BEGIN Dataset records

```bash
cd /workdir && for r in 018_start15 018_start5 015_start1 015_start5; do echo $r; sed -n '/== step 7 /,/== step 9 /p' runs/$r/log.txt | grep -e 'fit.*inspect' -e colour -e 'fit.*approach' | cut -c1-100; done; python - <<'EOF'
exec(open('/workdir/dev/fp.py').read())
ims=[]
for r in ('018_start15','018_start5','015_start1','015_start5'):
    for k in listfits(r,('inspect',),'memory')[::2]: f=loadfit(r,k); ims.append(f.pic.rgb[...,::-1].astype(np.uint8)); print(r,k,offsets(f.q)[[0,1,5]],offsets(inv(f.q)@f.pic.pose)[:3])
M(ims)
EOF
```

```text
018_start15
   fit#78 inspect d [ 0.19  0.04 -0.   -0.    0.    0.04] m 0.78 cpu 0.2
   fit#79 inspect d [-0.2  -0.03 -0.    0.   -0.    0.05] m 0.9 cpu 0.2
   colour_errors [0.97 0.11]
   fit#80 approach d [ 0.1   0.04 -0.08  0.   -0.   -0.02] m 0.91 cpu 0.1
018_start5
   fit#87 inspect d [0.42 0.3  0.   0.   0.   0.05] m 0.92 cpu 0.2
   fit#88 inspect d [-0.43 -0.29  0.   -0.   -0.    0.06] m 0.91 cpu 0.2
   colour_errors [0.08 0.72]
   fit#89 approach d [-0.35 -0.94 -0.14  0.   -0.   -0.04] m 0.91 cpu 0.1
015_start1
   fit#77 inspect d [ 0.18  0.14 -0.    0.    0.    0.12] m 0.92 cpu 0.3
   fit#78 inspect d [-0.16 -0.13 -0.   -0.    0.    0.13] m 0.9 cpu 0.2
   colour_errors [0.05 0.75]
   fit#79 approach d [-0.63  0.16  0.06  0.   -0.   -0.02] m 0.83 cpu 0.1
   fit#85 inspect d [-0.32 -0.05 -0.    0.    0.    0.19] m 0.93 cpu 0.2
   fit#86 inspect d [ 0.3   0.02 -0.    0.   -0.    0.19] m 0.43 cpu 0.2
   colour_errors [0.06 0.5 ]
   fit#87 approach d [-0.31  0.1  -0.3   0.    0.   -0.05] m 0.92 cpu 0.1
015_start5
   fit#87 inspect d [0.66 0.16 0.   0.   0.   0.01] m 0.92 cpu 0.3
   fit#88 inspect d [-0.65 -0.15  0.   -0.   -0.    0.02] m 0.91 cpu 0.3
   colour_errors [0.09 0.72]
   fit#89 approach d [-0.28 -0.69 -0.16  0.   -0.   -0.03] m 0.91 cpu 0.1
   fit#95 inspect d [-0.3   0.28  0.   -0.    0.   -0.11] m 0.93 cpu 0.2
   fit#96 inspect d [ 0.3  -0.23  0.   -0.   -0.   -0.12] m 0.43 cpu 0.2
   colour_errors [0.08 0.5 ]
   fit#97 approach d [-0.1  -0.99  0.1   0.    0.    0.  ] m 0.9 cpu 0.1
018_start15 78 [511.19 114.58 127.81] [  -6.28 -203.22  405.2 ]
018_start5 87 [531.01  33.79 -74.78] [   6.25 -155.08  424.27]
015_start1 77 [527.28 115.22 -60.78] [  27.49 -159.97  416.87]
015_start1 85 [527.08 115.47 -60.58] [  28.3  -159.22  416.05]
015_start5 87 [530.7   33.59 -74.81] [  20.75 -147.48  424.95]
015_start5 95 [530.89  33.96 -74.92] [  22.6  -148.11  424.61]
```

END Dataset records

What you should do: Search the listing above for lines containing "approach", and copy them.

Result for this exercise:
cd /workdir && for r in 018_start15 018_start5 015_start1 015_start5; do echo $r; sed -n '/== step 7 /,/== step 9 /p' runs/$r/log.txt | grep -e 'fit.*inspect' -e colour -e 'fit.*approach' | cut -c1-100; done; python - <<'EOF'
   fit#80 approach d [ 0.1   0.04 -0.08  0.   -0.   -0.02] m 0.91 cpu 0.1
   fit#89 approach d [-0.35 -0.94 -0.14  0.   -0.   -0.04] m 0.91 cpu 0.1
   fit#79 approach d [-0.63  0.16  0.06  0.   -0.   -0.02] m 0.83 cpu 0.1
   fit#87 approach d [-0.31  0.1  -0.3   0.    0.   -0.05] m 0.92 cpu 0.1
   fit#89 approach d [-0.28 -0.69 -0.16  0.   -0.   -0.03] m 0.91 cpu 0.1
   fit#97 approach d [-0.1  -0.99  0.1   0.    0.    0.  ] m 0.9 cpu 0.1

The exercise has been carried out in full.